—¡Lo sabía! ¡Sabía que tú estabas detrás de esto! —La amiga de Isabella disparó un misil mágico directo a mi cara.
La multitud se abalanzó hacia adelante, lanzándome bolas de fuego y fragmentos de hielo.
—¡Deberías estar agradecida de siquiera tener una varita, desgraciada caprichosa!
—¡No te mereces la que Isabella te dio!
Retrocedí tambaleándome bajo el bombardeo de hechizos y no tuve más opción que darme la vuelta y correr.
Mientras corría, Adrian apareció al lado de Isabella en un destello de luz.
La tomó entre sus brazos, protegiéndola de una amenaza que no existía, su mirada fría clavándome en el lugar.
Entre sus brazos, Isabella ocultó su sonrisa triunfante detrás de una máscara de lágrimas.
Recordando el destello de luz blanca en mi muñeca, apreté los dientes.
Mientras me recuperaba en casa, Adrian realmente vino a mi habitación.
Le quité la poción de la mano de un golpe.
Viales y pastillas se esparcieron por el suelo.
Me dirigió una mirada complicada.
Entonces tomó una pastilla, me sujetó la mandíbula y me la metió a la fuerza en la boca.
Se inclinó hacia mí, su voz un gruñido grave en mi oído:
—Trágala. O ahógate con tu orgullo. No me importa cuál elijas.
Mirando fijamente sus ojos amenazantes, apreté los dientes y me tragué el antídoto.
Finalmente, las palabras incontrolables se detuvieron.
Esperó un momento más, asegurándose de que estuviera estable, luego se dirigió hacia la salida.
En la puerta, se detuvo.
—¿No tienes nada que decirme? —Su voz estaba tensa, estirada hasta el límite por un dolor que se negaba a mostrar.
Él lo sabía.

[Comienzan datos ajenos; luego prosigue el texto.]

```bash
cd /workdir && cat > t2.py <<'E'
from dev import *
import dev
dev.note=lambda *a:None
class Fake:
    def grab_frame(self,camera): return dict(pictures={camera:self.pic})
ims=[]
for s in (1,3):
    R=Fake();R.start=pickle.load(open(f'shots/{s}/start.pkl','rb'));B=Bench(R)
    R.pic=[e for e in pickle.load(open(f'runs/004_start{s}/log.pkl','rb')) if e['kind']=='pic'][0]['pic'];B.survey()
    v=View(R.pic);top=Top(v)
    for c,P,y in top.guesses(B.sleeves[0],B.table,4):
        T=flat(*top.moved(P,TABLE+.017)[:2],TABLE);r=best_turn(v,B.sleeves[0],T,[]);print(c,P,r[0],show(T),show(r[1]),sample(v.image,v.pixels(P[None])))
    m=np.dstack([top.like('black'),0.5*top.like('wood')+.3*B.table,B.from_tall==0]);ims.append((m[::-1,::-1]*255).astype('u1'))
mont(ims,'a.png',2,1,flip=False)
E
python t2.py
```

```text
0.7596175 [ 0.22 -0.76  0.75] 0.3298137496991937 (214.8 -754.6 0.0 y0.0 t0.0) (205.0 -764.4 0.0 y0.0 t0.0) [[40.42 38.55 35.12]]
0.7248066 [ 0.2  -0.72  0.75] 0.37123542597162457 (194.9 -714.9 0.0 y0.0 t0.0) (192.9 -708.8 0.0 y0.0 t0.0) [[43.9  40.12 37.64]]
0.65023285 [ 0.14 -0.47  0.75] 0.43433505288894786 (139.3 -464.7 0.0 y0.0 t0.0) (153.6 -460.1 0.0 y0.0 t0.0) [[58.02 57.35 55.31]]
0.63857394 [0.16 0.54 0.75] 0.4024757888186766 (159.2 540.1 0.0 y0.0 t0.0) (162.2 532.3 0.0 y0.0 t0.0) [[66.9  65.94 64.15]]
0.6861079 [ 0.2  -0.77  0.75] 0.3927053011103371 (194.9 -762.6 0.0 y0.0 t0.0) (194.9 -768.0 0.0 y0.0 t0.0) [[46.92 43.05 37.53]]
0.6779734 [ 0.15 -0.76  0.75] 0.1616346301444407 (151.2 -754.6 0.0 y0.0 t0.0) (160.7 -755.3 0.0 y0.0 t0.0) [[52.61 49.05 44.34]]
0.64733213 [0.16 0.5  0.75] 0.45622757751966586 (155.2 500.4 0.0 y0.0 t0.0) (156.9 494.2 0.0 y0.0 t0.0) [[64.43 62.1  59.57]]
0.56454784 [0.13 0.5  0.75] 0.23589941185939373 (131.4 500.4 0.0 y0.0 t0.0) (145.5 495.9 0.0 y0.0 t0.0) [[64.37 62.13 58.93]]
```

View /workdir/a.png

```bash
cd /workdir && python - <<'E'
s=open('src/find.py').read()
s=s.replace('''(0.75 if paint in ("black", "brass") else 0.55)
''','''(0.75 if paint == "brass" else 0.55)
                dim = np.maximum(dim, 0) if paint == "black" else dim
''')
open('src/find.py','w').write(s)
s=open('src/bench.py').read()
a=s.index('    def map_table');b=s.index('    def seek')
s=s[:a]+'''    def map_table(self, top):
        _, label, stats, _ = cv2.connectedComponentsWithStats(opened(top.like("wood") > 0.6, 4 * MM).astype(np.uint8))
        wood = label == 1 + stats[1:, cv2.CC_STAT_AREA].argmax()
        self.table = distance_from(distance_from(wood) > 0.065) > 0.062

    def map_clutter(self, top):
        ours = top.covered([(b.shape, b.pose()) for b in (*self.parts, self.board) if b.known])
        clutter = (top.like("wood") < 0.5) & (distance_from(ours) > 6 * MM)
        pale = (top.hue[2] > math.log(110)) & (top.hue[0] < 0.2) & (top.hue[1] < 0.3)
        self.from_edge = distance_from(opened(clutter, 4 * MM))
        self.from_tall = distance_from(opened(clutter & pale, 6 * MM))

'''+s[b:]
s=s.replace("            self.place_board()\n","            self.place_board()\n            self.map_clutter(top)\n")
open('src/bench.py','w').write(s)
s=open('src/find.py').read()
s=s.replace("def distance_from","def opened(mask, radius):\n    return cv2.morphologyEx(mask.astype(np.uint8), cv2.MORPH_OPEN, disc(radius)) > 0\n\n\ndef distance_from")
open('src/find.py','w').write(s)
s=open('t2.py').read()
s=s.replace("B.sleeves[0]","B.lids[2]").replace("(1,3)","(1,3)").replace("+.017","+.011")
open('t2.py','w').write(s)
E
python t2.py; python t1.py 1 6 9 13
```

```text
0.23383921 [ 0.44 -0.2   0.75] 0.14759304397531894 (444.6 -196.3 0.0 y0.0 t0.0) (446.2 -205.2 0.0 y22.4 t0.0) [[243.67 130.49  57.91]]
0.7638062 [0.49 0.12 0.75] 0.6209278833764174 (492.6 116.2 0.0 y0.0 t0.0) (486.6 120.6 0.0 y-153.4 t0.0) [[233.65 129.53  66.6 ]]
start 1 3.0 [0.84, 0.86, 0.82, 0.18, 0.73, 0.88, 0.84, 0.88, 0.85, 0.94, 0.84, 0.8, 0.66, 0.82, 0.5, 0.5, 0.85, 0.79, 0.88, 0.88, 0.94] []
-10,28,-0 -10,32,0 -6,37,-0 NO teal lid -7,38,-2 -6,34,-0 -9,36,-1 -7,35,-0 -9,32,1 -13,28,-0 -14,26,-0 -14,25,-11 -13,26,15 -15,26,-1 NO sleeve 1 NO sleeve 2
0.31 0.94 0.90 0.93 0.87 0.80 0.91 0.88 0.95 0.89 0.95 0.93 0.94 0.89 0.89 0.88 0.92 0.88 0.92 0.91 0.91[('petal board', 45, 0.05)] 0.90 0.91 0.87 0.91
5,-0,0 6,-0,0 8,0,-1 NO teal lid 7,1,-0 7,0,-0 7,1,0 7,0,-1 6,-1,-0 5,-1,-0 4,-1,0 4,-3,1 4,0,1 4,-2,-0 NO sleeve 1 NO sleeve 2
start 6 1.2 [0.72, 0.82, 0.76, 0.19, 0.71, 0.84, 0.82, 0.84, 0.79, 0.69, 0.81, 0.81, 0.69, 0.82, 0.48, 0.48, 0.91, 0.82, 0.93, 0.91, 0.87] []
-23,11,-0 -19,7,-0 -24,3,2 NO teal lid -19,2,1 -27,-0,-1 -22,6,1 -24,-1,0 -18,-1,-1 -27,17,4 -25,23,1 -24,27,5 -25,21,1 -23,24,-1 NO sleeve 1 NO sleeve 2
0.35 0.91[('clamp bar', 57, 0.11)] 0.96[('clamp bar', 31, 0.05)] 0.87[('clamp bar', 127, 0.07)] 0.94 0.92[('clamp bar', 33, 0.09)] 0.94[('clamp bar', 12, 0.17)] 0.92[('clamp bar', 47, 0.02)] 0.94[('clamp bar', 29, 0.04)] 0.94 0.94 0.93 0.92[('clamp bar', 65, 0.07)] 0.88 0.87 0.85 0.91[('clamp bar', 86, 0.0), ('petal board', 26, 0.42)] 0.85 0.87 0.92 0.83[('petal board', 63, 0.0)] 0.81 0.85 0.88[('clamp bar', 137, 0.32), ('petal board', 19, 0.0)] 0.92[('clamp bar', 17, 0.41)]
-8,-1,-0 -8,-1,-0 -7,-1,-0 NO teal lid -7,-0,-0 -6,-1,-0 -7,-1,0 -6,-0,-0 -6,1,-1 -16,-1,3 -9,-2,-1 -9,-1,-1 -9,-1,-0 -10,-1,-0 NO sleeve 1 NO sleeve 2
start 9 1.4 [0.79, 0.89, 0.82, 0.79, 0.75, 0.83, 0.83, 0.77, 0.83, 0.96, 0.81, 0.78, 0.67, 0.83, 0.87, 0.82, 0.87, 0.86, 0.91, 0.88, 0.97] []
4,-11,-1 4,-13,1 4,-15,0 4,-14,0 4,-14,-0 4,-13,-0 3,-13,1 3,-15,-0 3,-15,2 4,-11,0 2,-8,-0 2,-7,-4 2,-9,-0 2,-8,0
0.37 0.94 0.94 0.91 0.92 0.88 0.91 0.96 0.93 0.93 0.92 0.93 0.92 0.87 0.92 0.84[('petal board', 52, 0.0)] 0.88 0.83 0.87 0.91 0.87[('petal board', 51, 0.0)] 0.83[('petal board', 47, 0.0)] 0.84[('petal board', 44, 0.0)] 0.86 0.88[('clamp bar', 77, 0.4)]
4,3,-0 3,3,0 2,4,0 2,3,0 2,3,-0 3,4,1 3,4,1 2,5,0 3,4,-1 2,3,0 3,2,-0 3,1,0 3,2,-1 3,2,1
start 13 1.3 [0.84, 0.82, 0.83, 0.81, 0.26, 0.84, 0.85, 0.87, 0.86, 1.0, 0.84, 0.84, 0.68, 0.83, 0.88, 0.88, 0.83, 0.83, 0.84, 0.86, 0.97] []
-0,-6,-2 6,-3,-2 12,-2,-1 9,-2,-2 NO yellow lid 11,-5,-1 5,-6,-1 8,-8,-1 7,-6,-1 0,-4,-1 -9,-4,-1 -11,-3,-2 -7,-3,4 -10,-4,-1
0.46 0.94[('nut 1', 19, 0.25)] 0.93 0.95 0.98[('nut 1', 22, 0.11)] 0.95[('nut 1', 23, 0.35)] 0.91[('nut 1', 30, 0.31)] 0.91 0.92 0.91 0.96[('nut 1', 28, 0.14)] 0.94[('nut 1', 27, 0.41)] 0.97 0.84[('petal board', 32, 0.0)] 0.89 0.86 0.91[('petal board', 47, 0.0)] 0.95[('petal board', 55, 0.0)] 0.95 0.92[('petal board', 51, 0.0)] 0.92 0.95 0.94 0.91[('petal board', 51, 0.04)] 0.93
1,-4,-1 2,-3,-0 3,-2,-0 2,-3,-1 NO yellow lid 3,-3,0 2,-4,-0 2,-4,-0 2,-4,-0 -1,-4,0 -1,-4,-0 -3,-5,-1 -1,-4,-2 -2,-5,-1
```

Tenía que saberlo.
Ambos éramos fantasmas de otra vida, y yo no le había ofrecido ni una sola palabra.
Mantuve los ojos cerrados.
—No.
Me dirigió una última mirada larga antes de cerrar la puerta.
Después de eso, mi reputación en el pueblo quedó completamente arruinada.
La gente escupía mi nombre como si fuera una maldición.
—Bruja intrigante..
—Arpía fea.
Desaparecí por un tiempo.
Todos dijeron que ya no podía soportar vivir en el pueblo.
Pero unos meses después, regresé.
Bajo el cuidado de Adrian, Isabella estaba radiante.
Estaba más hermosa que nunca.
Cuando me vio, me palmeó el hombro.
—Sé que estás amargada, pero una persona tiene que aceptar sus propias limitaciones. No puedes tener lo que no te pertenece, Eva. Adrian me eligió a mí. No es algo que yo controle. Y no es algo que tú puedas cambiar. ¿Entiendes?
No tenía tiempo para sus juegos.
Le di la espalda.
En el momento en que nuestros hombros se rozaron, Isabella soltó un grito desgarrador.
Se desplomó hacia atrás, directamente en los brazos de Adrian, que acababa de entrar.
Sus ojos se enrojecieron inmediatamente.
—Eva, solo estaba tratando de darte la bienvenida de vuelta. ¿Por qué no puedes entender que estoy tratando de ayudarte?
La frente de Adrian se tensó.
La puso detrás de él.
—Evangeline, discúlpate.
Solo me burlé.
Su rostro se ensombreció.
—Mi decisión fue mía —soltó bruscamente, su voz quebrándose como hielo—. No tuvo nada que ver con ella. Deja de esconderte. Deja de atormentarla.
Justo cuando terminó de hablar, el sonido de un cuerno rompió la tensión.
Un heraldo de la Iglesia de la Luz Sagrada, montado en un unicornio resplandeciente, sostenía un pergamino en alto.
—¡Una citación para la Señora Evangeline! —la voz del heraldo resonó, quebrando la tensión—. ¡Por lograr las calificaciones más altas en las pruebas de Paladín, eres convocada a una audiencia con el mismísimo Alto Obispo! ¡Él te nombrará la primera Paladín Iniciada mujer en la historia de la Iglesia!
—¿Una Paladín? —Isabella jadeó—. ¿Tú? ¿Con tu patético parpadeo de magia? ¿Aprobaste?